Modern digital watches can be beautifully engineered and designed items, but they will always lack the craftsmanship that their mechanical predecessors possess. This hand-wound masterpiece, declared "the most complicated watch in the world" by its maker, doesn't do anything a digital watch couldn't replicate but it does so with soul. It also costs $5 million which makes for some very expensive soul.

The Patek Philippe Calibre 89 is a timepiece fit for a queen. With more than thirty complications, it's the most complicated mechanical watch ever devised, and valued at about $6 million, it costs a king's ransom—that is, if you're even able to track one down. The Calibre 89 was built as a four-piece commemorative series of pocket watches—as in only four were ever made; white gold, yellow gold, rose gold, and platinum—honoring the Patek Philippe company's sesquicentennial anniversary in 1989.

Development of the Calibre 89 began nearly a decade earlier with the goal of making "the clock with the most complications in the world, containing all the traditional watchmaking techniques accumulated over one-and-a-half centuries," according to the Swiss Broadcasting Corp. The project took nine engineers five years of research and another four of construction to finish. And in the early 1980s there was no such thing as AutoCAD so this watch was, in every sense, completely hand-crafted.
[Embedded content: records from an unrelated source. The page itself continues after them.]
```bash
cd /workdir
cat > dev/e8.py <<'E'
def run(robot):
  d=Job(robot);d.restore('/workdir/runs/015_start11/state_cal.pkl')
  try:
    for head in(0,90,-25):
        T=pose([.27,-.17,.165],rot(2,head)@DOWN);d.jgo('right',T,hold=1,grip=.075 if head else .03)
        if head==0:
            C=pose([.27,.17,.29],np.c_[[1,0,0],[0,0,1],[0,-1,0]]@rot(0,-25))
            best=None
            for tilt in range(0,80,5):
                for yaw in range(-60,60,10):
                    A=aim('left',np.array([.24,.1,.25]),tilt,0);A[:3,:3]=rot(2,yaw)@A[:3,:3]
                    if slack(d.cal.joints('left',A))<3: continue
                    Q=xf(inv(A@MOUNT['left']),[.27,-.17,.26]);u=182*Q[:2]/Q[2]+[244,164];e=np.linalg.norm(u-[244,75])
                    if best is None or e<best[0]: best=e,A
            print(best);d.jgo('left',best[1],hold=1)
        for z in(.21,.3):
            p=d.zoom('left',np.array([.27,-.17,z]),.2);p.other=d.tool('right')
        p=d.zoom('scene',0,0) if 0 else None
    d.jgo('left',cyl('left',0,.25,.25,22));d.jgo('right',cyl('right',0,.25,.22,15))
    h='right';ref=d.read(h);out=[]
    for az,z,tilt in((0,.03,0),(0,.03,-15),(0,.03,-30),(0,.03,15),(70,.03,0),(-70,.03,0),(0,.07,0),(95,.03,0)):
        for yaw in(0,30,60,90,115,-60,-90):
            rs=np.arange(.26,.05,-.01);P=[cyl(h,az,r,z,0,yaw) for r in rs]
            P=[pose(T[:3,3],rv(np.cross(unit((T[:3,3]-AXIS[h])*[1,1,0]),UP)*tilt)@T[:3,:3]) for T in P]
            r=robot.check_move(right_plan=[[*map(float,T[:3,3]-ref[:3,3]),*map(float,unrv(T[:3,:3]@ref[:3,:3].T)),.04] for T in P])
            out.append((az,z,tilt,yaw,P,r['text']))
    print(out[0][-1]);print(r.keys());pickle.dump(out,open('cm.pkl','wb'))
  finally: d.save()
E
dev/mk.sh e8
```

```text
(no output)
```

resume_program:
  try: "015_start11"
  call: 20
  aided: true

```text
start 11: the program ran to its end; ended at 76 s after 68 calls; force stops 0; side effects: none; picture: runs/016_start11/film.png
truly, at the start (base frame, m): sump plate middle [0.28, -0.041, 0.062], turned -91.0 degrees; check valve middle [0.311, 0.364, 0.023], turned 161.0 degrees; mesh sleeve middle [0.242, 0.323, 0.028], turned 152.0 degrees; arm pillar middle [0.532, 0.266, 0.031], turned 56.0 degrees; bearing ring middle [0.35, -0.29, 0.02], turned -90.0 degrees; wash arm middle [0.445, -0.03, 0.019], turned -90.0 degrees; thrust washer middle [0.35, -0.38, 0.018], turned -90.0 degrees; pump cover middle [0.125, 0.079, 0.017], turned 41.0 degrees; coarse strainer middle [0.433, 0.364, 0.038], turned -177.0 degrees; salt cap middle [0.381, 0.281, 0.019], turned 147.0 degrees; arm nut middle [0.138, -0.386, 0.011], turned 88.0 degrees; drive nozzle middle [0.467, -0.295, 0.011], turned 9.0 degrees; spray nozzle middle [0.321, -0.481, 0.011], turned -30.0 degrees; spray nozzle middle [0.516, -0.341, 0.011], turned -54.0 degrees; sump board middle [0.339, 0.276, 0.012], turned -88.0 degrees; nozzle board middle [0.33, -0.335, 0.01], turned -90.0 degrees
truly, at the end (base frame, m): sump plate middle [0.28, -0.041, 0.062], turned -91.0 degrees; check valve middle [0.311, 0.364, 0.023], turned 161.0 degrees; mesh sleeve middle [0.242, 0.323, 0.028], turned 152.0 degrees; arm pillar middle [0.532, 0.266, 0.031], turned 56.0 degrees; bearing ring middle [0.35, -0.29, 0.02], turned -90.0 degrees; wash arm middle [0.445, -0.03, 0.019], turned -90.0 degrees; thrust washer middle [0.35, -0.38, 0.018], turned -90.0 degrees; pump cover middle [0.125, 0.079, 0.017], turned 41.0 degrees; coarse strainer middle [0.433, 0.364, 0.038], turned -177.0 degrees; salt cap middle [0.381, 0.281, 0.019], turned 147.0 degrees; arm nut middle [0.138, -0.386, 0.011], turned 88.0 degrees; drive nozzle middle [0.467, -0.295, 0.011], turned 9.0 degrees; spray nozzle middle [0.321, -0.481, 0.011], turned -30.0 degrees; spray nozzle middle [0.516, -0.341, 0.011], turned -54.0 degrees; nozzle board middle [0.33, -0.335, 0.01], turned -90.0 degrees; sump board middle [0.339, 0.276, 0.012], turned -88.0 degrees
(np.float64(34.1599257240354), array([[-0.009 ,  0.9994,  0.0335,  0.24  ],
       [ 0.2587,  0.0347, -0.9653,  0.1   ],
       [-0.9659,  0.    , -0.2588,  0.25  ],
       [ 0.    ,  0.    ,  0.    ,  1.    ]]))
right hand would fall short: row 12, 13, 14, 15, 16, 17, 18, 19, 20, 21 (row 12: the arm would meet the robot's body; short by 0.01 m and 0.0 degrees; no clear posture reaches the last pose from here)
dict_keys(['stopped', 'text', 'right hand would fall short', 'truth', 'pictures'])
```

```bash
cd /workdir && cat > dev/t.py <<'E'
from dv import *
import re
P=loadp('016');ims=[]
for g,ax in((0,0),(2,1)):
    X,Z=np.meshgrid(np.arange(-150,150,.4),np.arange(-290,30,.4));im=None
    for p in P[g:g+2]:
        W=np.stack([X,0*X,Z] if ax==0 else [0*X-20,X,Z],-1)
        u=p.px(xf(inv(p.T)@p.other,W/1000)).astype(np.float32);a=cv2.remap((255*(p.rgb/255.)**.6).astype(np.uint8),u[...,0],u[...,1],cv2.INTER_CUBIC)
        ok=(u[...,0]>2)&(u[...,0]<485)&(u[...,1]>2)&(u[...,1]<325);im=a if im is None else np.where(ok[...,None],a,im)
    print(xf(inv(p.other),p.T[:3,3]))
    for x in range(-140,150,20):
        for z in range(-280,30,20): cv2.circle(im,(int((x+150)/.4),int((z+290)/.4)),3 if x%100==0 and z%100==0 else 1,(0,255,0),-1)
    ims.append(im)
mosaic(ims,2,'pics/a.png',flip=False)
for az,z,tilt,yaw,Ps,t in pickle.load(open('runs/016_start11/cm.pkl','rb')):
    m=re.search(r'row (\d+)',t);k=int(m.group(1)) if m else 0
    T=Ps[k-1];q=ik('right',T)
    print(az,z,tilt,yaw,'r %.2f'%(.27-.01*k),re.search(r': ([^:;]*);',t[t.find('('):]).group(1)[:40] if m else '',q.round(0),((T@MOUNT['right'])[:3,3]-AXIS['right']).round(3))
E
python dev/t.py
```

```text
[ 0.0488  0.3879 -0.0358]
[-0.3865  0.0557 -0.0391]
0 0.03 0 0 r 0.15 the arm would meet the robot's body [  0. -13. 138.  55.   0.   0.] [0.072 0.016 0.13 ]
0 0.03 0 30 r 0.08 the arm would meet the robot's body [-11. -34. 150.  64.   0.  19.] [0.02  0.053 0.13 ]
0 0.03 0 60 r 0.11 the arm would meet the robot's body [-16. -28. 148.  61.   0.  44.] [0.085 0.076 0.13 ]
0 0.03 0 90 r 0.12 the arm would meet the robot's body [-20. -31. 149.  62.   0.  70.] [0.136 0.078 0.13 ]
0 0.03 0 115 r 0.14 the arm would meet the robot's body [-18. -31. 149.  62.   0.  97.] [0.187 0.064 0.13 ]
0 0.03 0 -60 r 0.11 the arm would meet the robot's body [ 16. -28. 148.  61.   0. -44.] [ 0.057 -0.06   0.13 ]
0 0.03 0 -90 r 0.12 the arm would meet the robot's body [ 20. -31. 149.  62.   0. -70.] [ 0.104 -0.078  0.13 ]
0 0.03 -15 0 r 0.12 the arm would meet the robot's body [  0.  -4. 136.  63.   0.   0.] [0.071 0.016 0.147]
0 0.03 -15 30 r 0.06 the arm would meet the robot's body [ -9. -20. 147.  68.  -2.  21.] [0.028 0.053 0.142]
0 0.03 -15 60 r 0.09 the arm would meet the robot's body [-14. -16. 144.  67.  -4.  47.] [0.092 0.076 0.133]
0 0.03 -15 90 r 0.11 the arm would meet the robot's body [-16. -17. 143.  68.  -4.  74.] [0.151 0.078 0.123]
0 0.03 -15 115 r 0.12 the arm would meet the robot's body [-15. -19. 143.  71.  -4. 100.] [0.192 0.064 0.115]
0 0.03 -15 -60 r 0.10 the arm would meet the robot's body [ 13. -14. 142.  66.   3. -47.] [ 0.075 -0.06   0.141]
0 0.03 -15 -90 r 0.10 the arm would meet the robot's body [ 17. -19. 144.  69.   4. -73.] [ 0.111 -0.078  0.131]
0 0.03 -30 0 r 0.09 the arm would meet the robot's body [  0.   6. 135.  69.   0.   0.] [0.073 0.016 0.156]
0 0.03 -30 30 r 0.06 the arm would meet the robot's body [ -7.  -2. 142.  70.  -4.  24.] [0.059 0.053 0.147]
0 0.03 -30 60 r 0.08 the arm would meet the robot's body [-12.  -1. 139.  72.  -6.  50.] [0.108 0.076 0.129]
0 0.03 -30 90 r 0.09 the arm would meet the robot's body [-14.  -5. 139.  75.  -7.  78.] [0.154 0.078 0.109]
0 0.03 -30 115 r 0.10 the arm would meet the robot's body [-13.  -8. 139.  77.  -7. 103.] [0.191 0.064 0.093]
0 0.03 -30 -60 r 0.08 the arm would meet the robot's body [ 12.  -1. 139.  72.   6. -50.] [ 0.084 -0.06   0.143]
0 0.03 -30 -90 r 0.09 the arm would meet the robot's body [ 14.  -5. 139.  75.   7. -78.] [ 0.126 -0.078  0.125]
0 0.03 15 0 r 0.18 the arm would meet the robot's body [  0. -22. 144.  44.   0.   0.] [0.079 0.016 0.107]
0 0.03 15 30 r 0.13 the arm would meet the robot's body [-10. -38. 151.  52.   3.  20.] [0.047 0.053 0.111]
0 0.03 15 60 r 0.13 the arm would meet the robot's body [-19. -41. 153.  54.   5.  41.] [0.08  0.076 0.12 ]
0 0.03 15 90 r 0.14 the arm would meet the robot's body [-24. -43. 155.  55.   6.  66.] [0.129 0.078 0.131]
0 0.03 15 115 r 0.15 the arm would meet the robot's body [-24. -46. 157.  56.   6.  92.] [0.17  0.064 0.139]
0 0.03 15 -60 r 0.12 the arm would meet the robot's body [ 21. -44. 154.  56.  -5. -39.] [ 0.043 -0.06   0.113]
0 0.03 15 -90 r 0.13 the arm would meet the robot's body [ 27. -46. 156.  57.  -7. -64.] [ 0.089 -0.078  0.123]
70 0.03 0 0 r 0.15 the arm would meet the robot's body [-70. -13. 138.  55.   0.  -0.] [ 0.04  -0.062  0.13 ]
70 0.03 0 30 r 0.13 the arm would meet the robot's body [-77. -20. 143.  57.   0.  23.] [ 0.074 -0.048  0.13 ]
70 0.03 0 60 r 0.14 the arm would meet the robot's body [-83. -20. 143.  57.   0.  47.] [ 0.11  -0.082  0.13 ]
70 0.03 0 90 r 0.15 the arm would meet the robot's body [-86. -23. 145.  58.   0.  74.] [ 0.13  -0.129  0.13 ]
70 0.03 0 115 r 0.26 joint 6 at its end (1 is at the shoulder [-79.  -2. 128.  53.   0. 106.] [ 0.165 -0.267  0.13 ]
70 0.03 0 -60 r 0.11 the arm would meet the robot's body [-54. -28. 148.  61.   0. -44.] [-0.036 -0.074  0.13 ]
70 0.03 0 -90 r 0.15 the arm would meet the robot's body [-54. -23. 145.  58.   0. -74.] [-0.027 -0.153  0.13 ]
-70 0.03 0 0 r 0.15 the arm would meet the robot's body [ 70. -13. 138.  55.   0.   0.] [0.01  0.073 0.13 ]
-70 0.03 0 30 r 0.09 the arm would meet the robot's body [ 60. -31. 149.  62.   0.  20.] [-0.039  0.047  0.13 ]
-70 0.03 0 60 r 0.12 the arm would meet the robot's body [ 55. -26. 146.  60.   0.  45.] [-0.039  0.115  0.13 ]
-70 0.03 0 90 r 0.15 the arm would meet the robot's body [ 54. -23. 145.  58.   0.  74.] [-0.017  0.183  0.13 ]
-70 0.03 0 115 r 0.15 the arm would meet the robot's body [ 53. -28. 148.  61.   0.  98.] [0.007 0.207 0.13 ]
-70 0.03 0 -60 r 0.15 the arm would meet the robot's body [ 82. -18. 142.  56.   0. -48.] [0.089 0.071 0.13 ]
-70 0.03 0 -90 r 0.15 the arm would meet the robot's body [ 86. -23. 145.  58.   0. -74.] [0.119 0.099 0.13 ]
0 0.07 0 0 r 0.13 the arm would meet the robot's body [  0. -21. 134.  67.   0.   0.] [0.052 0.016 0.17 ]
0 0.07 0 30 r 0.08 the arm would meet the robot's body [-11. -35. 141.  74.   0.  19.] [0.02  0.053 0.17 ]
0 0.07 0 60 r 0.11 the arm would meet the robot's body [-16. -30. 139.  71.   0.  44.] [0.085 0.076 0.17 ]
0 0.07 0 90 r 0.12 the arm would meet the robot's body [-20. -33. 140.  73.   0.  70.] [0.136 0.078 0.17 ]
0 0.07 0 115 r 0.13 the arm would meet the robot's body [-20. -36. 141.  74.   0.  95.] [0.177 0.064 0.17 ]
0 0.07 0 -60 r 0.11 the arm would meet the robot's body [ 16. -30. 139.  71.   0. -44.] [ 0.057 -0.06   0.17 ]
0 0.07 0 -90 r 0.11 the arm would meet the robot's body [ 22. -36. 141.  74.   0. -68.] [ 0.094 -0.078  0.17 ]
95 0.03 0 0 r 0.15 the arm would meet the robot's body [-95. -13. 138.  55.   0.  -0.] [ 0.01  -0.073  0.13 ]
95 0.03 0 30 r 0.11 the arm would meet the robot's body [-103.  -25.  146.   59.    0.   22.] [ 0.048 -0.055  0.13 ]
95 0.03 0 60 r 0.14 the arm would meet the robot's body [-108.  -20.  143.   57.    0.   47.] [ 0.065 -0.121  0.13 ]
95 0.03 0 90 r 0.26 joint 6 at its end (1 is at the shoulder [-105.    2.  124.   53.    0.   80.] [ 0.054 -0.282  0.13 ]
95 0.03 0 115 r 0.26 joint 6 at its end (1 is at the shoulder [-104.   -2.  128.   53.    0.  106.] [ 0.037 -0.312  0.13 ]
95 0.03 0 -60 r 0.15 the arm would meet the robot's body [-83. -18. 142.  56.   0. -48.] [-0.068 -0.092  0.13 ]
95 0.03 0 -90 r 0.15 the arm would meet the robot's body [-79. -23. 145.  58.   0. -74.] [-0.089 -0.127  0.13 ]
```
Each timepiece is about the size of a hockey puck—3.5 inches wide, 1.5 inches thick—and weighs 2.5 pounds. That heft comes from the keyless three-barrel, double dial watch's 1,728 components including 24 hands, two dials, eight discs, a thermometer, and star chart. In all, the 18 carat case houses some 33 complications—features beyond telling the time in hours, minutes, and seconds. "It has pretty much all the complications that you can imagine for a mechanical watch," says Jean-Michael Piguet, deputy curator of the International Watchmaking Museum, told the SBC. Here's a partial list:

Sidereal time
Moon phase display
Winding crown position indicator
Century, decade, year, and month displays
Leap Year Indicator
Season
Day of the month
Day of the week
12-hour recorder
Hour of second timezone
Split second hand
Power reserve
Thermometer
Date of Easter
Time of sunrise and sunset
Equation of time
Star chart
Sun hand
Westminster chime on four gongs
"Grande and Petite Sonnerie" alarm
Going and striking train indicators
Three-way setting indicator
Tourbillon regulator

The company won't say how much it sank into creating them but each watch is valued at roughly $6 million and the set was originally sold to an unnamed royal family. In 2004, however, the white gold model sold at the Antiquorum auction house for $5 million. Not bad for a watch that still needs its clockwork hand-wound daily.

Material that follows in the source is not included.